Nuggets: Original
Artyfacts from the First Psychedelic Era, 1965-1968, compiled by guitarist
Lenny Kaye and Elektra Records head Jac Holzman in 1972, is the most important
multi-artist compilation album ever released. Collecting twenty-seven garage
rock singles ranging from one hit wonders to completely forgotten regional acts,
Nuggets was one of the primary
influences of the earliest punk rockers and has spawned innumerable sequel and
imitators. The vibrant reissue industry, best exemplified by labels like Light
in the Attic, Numero Group, and Now-Again, would likely not exist in its
current form were it not for the precedent set by Nuggets.

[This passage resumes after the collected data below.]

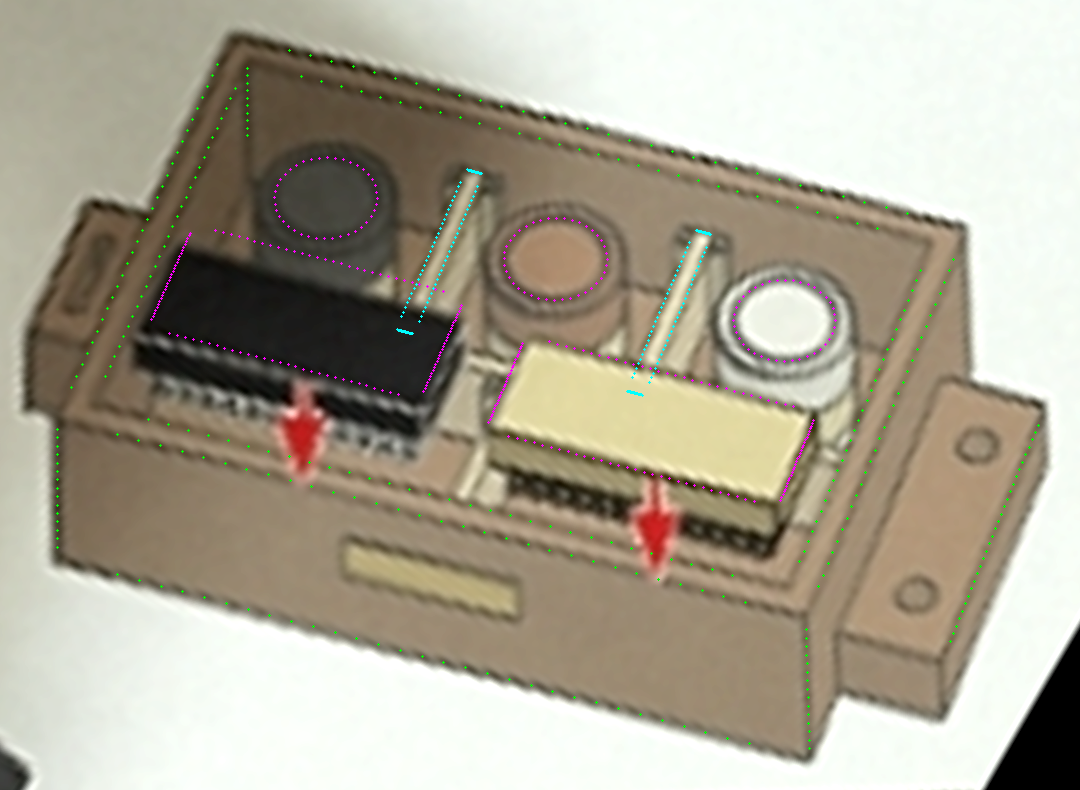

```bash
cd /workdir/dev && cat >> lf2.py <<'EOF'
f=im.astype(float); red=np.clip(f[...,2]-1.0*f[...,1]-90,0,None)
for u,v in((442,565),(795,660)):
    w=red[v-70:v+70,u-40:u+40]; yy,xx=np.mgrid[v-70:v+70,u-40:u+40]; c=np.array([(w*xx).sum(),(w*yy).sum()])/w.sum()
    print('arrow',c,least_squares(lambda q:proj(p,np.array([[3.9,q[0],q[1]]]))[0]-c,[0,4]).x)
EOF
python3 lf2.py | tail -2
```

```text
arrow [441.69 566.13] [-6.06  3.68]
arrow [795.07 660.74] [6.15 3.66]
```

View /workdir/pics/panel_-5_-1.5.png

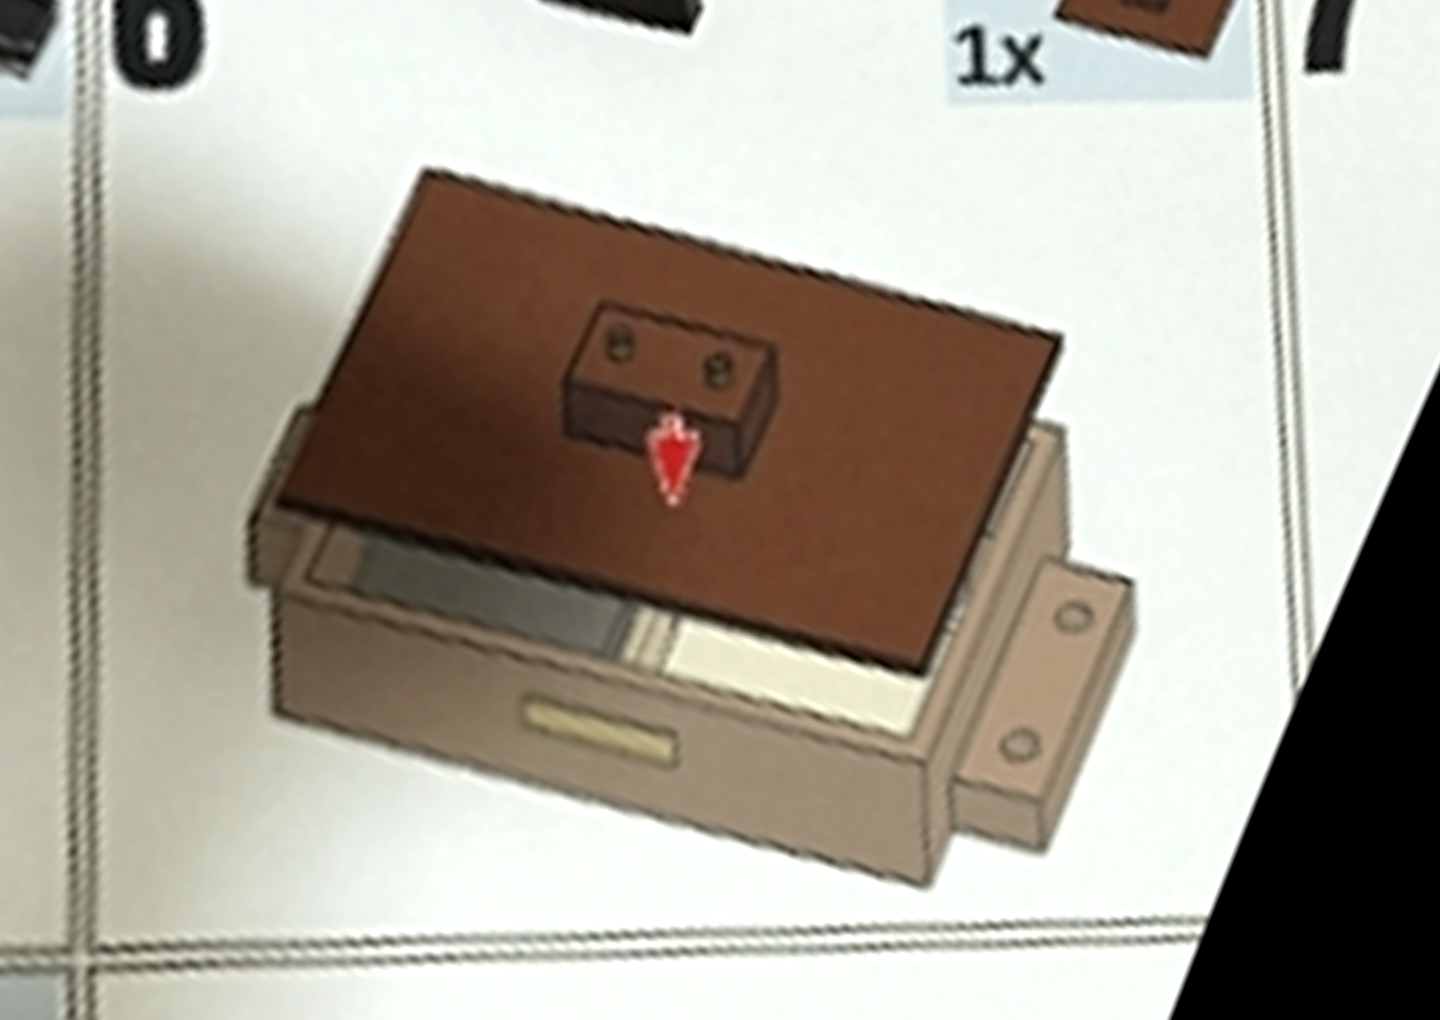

Among the many current reissue labels, Chicago’s Numero
Group best exemplifies the spirit of Nuggets
in the twenty-first century with their Eccentric
Soul series. After releasing fourteen Eccentric
Soul volumes spotlighting obscure regional soul labels, Numero Group
released their magnum opus, Eccentric
Soul Omnibus Volume 1, last year. This box set consists of forty-five 45RPM
singles by assorted talent show winners, would-be superstars whose careers stalled,
and other artists far from the soul canon. The box set is an indispensable collection
of sonic artifacts that more than likely would have disappeared into the past
without the label’s efforts.
Soul and rock have benefited most from this reissue boom,
but one genre remains woefully unrepresented: hip hop. The hip hop canon was
codified by The Source’s Top 100 Rap Albums list in 1998, causing a lot of
smaller acts and artists outside of New York and L.A. to struggle for
attention. The mainstream Southern hip hop boom of the early 2000s partially
rectified this problem, but earlier regional acts still generally languished in
obscurity. Recent acts such as A$AP Rocky, Joey Bada$$ and the Progressive Era,
and SpaceGhostPurrp, along with his gigantic Raider Klan collective, have been
taking bits and pieces of these earlier regional artists’ work and have been
fashioning new sounds heavily rooted in those traditions. These old styles and
sounds require more attention than ever in light of these new acts.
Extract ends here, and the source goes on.